In the immediate aftermath of the financial meltdown in 2008, it was not Obama and the Democrats who were pushing for a large-scale, Keynesian fiscal stimulus, for the nationalisation of the banks etc. It was George Bush and the republican leadership. It was Bush and his Treasury Secretary, Hank Paulson, that proposed the $750 billion Troubled Assets Relief Programme (TARP).
Of course, as described in Part 4, the predecessors of the Tea Party, the Libertarians like Peter Schiff, whose view that the banks should just be allowed to collapse, I discussed at the time in my post Where We've Been etc. and Senators like Ron Paul, were opposed to state intervention too. But, the reaction of the markets and the pressure from big capital ensured that this opposition was quickly subdued.

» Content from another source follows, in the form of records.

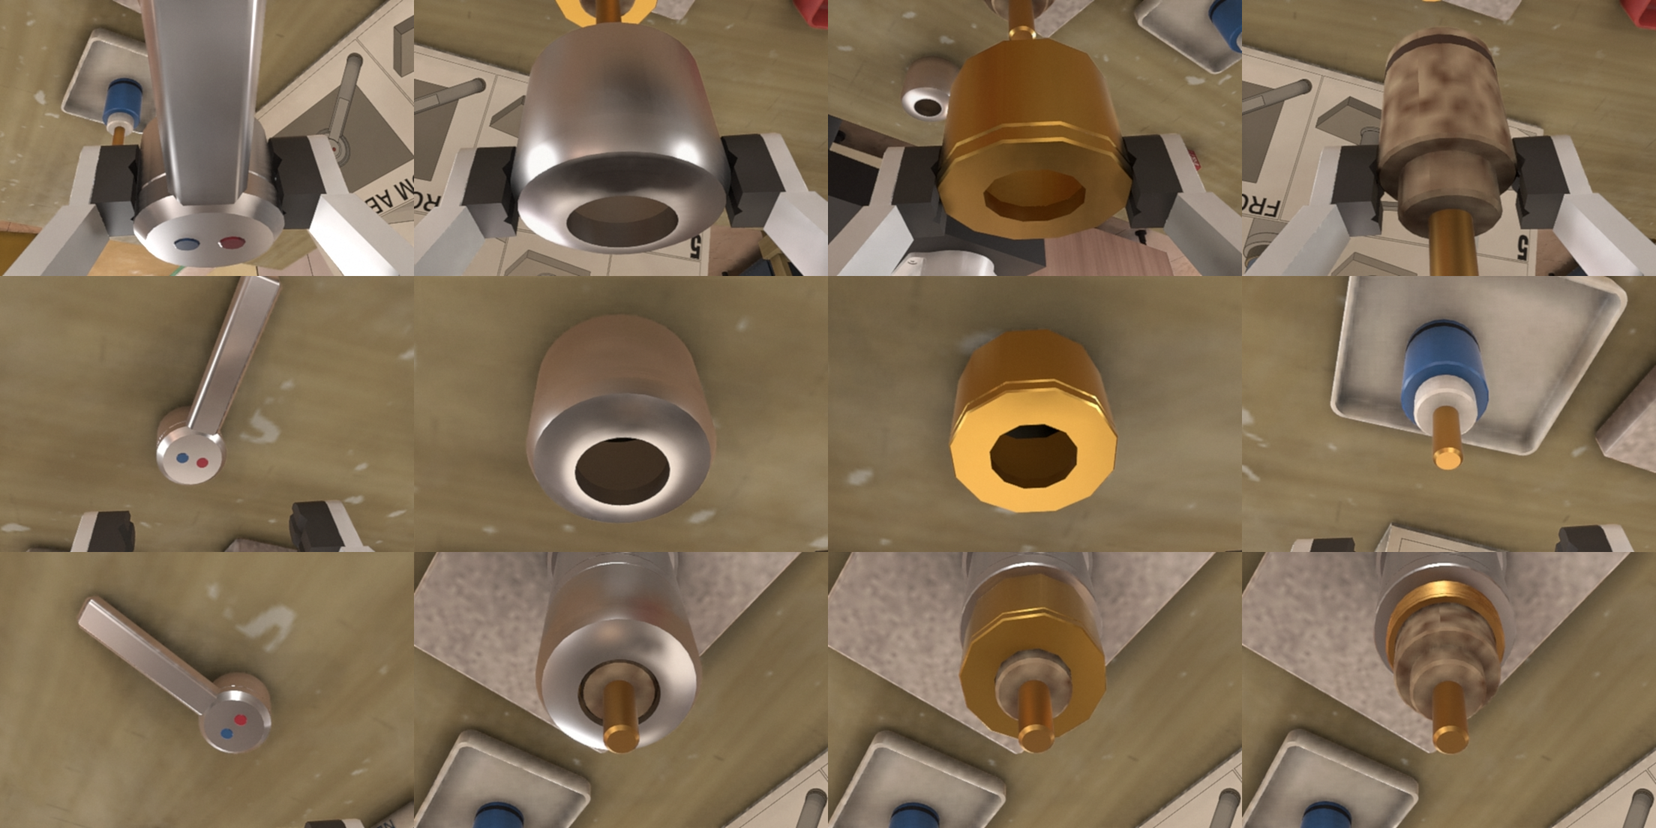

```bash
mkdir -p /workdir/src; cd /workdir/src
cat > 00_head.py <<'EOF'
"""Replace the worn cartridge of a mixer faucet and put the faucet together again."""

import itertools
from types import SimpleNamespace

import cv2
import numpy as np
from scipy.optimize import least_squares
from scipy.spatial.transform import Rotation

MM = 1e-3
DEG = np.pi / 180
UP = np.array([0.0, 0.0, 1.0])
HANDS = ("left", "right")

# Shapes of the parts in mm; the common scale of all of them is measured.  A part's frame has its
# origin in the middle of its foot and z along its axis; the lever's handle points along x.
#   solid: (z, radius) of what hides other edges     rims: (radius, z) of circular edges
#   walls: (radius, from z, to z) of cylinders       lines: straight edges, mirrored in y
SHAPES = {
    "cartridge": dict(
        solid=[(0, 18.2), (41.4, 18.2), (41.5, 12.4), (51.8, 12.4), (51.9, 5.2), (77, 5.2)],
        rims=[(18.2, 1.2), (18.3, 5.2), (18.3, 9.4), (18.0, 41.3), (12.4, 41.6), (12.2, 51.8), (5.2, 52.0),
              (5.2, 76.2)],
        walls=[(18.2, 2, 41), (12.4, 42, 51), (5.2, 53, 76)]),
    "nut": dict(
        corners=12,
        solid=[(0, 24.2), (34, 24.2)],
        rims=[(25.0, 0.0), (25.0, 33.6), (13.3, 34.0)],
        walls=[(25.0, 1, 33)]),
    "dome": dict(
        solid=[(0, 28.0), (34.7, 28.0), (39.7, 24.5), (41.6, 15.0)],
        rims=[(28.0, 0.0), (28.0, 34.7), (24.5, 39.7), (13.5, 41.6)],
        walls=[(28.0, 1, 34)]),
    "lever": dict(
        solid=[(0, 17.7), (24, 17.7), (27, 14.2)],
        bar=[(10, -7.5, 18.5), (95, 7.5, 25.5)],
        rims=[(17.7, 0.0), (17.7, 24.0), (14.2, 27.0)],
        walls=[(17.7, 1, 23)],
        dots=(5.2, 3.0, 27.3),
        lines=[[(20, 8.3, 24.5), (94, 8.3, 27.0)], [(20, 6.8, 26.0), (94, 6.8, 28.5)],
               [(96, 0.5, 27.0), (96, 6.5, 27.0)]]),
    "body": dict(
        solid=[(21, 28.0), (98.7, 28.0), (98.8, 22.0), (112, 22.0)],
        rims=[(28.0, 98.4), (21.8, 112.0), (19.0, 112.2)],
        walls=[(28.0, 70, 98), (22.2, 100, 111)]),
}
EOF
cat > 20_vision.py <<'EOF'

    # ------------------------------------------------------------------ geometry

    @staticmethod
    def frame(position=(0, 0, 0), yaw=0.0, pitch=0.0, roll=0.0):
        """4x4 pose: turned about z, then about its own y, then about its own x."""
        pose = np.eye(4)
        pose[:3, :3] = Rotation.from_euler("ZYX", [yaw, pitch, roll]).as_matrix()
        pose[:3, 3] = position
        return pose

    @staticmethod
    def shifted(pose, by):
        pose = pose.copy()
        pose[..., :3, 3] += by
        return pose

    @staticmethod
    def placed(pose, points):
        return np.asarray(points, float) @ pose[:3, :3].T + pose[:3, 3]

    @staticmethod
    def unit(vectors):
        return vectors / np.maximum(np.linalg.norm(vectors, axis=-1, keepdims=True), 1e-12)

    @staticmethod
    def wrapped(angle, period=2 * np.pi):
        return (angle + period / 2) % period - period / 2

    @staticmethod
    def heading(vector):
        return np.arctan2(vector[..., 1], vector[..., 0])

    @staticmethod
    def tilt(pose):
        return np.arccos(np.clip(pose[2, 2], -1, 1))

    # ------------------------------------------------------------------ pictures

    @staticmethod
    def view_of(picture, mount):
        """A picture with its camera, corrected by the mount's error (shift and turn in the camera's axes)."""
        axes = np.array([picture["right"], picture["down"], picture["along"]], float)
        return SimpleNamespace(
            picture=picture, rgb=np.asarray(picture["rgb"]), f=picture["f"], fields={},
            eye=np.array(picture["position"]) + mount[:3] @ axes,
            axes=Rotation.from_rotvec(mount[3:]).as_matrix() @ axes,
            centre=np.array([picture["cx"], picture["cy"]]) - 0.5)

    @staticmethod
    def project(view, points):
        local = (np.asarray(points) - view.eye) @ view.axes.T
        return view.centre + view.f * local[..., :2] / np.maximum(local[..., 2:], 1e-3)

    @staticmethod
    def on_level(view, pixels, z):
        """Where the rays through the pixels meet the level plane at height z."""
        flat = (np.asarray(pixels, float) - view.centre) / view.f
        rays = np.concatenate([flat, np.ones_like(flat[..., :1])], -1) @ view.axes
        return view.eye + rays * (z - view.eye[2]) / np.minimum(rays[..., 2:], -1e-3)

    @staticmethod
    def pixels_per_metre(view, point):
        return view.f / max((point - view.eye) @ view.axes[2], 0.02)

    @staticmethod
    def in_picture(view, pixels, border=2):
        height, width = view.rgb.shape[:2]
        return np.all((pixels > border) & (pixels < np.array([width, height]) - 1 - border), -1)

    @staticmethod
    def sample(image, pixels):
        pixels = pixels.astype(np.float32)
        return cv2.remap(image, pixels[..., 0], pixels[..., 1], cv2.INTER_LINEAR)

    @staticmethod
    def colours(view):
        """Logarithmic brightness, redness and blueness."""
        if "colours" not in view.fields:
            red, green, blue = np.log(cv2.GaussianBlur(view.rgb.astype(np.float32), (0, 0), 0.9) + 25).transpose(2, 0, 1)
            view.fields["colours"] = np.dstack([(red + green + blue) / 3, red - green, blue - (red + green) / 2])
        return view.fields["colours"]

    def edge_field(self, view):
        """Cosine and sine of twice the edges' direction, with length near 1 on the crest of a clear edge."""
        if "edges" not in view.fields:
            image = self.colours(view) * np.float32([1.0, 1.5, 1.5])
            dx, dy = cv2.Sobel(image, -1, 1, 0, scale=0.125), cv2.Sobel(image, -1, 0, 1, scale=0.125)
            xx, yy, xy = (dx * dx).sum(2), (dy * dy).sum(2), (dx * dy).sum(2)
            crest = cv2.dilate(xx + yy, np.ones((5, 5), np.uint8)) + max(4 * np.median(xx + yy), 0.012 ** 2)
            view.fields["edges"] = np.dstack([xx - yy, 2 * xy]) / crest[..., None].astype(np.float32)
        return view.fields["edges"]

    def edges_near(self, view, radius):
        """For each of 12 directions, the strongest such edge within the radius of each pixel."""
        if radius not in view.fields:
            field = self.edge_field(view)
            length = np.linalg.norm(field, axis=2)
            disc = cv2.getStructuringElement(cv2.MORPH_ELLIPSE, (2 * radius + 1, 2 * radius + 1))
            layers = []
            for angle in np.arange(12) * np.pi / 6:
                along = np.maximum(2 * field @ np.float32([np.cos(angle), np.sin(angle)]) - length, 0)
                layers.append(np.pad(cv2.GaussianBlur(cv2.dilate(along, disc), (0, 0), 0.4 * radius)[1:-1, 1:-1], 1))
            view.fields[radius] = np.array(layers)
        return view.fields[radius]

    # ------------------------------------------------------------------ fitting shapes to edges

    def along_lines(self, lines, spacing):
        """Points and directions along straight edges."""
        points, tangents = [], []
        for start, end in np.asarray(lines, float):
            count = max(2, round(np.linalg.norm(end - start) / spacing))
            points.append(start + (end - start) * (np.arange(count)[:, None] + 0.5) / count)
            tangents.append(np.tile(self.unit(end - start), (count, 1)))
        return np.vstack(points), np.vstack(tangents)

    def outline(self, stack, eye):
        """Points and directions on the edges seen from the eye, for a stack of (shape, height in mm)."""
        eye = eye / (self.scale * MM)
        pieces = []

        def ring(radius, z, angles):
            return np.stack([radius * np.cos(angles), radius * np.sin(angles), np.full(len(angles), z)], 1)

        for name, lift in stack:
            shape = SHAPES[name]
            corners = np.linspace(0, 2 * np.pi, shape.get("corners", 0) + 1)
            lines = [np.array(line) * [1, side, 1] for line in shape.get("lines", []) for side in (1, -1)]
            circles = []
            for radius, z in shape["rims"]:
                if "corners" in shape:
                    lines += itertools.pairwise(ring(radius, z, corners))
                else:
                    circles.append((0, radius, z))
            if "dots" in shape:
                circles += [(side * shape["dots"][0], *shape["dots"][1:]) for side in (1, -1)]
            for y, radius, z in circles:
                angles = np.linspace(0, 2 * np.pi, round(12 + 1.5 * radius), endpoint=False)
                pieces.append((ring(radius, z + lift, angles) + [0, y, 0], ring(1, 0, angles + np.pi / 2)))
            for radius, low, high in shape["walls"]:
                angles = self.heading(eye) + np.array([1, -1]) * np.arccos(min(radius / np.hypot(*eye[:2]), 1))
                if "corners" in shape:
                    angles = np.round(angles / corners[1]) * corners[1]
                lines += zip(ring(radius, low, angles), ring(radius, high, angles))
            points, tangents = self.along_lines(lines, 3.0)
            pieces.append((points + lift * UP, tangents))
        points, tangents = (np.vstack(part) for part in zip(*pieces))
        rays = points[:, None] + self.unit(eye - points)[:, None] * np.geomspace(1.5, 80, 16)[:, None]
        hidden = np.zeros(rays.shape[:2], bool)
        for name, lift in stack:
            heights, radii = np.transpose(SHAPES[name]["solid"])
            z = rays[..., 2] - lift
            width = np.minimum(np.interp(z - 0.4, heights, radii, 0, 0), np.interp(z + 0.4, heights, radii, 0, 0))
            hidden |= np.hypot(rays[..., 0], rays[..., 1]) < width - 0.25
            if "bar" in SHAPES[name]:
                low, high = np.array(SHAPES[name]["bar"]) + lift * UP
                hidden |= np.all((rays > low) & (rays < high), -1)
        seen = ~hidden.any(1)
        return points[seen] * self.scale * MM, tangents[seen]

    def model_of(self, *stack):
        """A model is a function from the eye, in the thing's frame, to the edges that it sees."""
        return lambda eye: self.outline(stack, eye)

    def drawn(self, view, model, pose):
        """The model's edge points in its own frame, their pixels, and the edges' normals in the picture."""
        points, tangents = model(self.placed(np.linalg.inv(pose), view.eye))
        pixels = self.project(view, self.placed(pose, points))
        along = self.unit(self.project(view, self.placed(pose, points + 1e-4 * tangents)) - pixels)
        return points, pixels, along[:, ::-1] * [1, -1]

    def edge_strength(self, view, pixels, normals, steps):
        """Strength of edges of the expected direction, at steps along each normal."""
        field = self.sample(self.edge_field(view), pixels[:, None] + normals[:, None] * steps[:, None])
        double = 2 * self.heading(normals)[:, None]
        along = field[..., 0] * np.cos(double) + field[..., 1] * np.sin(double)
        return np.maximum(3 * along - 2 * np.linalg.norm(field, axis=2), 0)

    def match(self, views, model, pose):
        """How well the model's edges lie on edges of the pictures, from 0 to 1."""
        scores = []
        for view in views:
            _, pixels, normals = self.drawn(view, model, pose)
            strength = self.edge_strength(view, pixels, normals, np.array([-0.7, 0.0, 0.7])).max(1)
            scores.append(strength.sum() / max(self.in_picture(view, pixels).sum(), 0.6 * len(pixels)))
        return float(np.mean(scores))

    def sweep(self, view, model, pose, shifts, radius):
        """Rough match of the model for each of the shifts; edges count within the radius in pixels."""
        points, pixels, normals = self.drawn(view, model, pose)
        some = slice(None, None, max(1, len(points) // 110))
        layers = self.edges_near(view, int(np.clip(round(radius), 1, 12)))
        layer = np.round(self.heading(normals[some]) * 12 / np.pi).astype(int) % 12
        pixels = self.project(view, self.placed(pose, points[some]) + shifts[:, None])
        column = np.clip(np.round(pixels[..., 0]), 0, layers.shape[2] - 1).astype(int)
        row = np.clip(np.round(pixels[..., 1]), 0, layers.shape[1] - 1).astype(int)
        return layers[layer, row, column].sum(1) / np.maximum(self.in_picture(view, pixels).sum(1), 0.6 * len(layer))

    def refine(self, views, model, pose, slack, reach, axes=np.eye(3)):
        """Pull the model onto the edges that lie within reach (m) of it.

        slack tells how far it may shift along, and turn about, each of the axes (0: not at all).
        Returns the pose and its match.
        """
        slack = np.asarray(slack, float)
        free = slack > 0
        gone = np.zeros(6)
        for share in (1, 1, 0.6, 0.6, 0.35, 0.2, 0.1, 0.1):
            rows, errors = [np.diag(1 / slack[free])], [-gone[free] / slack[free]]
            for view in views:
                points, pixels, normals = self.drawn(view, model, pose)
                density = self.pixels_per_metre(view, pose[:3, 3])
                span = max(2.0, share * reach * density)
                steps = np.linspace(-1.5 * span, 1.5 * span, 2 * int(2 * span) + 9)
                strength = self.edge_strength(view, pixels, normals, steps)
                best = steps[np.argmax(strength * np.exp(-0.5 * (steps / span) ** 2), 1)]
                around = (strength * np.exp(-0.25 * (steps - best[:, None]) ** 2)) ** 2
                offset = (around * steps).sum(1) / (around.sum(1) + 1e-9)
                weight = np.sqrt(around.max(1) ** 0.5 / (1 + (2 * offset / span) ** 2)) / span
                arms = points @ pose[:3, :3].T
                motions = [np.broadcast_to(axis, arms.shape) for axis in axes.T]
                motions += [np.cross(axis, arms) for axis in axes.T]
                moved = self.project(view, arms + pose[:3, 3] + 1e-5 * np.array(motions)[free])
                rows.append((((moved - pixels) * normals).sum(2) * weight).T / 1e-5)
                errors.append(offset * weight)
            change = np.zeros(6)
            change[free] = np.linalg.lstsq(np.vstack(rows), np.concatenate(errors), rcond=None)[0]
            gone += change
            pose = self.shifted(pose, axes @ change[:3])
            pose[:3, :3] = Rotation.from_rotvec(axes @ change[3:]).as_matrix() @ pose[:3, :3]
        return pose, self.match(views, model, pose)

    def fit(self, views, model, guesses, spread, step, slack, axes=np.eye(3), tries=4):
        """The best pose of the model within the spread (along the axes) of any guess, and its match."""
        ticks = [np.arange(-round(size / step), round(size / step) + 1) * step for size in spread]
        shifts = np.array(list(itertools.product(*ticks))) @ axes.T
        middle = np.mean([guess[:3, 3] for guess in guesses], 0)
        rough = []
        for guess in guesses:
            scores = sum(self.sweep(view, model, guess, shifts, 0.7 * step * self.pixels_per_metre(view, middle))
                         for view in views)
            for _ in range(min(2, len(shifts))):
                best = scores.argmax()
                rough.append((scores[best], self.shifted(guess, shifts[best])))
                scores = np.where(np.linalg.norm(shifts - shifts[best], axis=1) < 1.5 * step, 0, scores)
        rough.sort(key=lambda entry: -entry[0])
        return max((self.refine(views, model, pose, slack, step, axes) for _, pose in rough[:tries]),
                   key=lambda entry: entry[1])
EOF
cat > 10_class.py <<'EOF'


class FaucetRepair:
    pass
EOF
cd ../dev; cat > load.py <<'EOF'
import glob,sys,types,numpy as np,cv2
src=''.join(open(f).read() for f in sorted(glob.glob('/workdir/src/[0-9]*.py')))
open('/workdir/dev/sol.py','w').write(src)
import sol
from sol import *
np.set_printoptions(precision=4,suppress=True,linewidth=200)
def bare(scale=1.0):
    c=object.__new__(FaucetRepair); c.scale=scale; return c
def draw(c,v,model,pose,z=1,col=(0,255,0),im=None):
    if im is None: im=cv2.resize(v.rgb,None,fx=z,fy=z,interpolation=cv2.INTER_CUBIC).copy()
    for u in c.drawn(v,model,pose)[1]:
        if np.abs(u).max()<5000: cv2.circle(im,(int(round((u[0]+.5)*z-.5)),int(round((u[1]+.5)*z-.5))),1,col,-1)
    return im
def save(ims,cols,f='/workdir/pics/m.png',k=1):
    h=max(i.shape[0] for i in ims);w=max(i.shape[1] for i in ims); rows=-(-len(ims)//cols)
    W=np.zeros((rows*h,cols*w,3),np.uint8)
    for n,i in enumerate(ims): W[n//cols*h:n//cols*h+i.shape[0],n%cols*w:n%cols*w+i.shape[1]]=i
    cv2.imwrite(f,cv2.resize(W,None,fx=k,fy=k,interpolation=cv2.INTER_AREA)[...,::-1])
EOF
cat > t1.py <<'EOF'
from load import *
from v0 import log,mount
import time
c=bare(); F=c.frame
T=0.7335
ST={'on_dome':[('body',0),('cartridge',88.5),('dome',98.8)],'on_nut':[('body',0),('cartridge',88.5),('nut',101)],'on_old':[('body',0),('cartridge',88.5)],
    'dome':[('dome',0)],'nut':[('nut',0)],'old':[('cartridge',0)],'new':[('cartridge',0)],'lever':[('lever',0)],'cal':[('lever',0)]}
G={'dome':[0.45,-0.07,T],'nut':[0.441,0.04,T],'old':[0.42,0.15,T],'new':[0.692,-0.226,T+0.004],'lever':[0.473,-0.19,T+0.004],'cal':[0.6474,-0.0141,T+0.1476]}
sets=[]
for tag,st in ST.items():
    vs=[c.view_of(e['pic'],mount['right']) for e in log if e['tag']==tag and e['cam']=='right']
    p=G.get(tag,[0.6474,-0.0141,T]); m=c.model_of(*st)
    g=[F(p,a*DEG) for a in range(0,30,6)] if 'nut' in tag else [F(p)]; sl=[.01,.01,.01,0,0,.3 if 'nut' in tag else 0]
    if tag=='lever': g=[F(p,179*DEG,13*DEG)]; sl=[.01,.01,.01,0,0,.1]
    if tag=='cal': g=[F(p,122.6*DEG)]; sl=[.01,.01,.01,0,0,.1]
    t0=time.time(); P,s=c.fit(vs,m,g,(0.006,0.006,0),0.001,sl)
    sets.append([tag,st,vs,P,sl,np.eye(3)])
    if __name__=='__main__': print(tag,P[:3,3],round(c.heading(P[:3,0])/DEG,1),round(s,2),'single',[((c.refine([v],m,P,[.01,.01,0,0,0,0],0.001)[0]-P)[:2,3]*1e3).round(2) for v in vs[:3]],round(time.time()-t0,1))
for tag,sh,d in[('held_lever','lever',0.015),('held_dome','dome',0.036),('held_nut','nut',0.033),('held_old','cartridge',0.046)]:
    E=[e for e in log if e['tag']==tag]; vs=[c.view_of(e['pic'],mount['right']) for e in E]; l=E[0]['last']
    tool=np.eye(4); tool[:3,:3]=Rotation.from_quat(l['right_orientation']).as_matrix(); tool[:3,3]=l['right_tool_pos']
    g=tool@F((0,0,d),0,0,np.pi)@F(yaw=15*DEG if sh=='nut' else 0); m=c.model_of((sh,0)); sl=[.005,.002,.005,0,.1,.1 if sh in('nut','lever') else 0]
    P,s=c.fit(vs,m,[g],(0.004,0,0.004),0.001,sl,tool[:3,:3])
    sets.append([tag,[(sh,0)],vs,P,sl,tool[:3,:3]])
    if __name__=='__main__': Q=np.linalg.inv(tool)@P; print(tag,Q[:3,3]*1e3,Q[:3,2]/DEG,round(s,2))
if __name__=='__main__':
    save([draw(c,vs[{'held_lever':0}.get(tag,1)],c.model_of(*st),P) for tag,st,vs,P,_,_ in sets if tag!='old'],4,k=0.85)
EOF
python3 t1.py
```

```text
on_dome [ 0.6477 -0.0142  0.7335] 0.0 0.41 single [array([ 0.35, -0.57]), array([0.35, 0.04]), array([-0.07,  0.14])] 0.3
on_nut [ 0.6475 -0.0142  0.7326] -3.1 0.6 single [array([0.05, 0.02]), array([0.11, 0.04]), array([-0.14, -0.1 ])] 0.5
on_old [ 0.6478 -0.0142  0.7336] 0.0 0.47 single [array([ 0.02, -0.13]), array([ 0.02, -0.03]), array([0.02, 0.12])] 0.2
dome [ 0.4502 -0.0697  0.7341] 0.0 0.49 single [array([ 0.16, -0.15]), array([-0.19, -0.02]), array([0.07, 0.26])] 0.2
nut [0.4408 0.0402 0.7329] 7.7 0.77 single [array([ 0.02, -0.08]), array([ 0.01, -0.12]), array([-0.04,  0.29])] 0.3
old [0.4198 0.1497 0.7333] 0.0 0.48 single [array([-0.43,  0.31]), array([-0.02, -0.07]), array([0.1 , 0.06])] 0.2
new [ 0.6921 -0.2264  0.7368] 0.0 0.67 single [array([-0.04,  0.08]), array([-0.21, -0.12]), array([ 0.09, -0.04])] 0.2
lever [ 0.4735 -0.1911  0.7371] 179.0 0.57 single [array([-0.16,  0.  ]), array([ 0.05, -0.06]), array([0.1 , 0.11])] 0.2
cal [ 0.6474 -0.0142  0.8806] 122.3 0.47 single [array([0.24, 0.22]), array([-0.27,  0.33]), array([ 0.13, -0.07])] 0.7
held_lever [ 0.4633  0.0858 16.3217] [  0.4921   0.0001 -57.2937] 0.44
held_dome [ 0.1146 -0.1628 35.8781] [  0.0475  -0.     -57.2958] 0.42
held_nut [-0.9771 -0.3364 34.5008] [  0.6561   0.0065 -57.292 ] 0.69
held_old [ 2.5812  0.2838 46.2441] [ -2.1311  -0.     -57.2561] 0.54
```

There were two important political factors, therefore, when Obama and the Democrats won in 2008. Firstly, in the first few months of the administration, they were simply carrying forward the same set of policies in relation to intervention that Bush and Paulson had introduced. It was difficult for the republican establishment to therefore distance itself from those policies. Secondly, Obama had not just defeated a Republican candidate. He had soundly defeated a right-wing Republican candidate, in the shape of John McCain, who had deliberately chosen as his running mate Sarah Palin, who was seen as a means of appealing to that Libertarian wing of Republicanism.
Under such conditions, the Republican far right were cowed, which opened the door for Obama to extend the Keynesian intervention to effectively nationalise GM, in the same way as had happened with the banks. It was classic social democracy – nationalisation of significant industries for the time; rationalisation and recapitalisation out of the state purse; loss of jobs etc. in the name of saving the industry; followed by eventual return to private capital. It was exactly the strategy adopted by Attlee in 1945 and by social democracy on many other occasions.
Within its own terms of reference, social democracy succeeded after 2008 in the US just as it did in the UK after 1945. After 1945 in the UK, important strategic industries for capital in general were nationalised, decades of under-investment was remedied by the state out of taxation, and the other side of this was the loss of hundreds of thousands of jobs in these industries. In the same way, after 2008, the state intervened to save GM, but again it involved the loss of thousands of jobs, a process, however, that had started some years earlier with companies like Delphi, having been hived off, going through a process of bankruptcy that facilitated cuts in wages of up to 66%, and also cuts in pension and healthcare provision. See my post - Delphi.
As I wrote some time ago, the process of restructuring of US capital that could have been undertaken during the 1980's and 90's (and this applies to the UK too) but wasn't, will instead be compressed into a much shorter period of time, as a result of the crisis that will ensue from the final bursting of the financial bubbles blown up during that period – A Momentous Change.
But, the very nature of such changes mean they can only be accomplished, without major social upheaval, during certain periods. In the 1950's and 60's, for example, although far more mines were closed, and far more miners lost their jobs in Britain than in the 1980's and 90's, there was no real opposition. The reason was that there were plenty of other jobs to go to, that many saw as a better alternative to what had always been a hard, dangerous and dirty job in the pit. In other words, social democracy can only work properly in times of Long Wave Boom, when capital is expanding, so that restructuring can move both capital and labour to the new more dynamic, more profitable areas with the least disruption.
To that extent, Obama's course should have been set fair. The new Long Wave Boom started in 1999. The rising rates of profit that began in the late 80's, also now led to rapidly rising volumes of profit as capital expanded rapidly. But, that was not the whole story. Much of the rapidly rising rate and volume of profit had been occurring in China and the Asian Tigers, not in the US. To the extent it was occurring in the US, it was only in a relatively small number of industries. What is worse, although these high profit industries had a lower than average organic composition of capital, the reason was not because they employed lots of workers, but because they employed a relatively large amount of highly skilled, complex labour.
The problem that arises from that is two fold. Firstly, the number of new jobs created is relatively low. Secondly, the ability to provide the highly skilled labour-power to fill these jobs requires the investment of large amounts of state capital in the welfare state, in the shape of adequate education. Throughout the 1990's, and early 2000's, Alan Greenspan, in testimony to Congress, had pointed out that the US was failing in that regard, which meant too few workers were being produced with the requisite skills. That pushed up wages for those that did, and meant that those that didn't faced low wages, or no jobs. I will continue to examine this aspect in Part 6.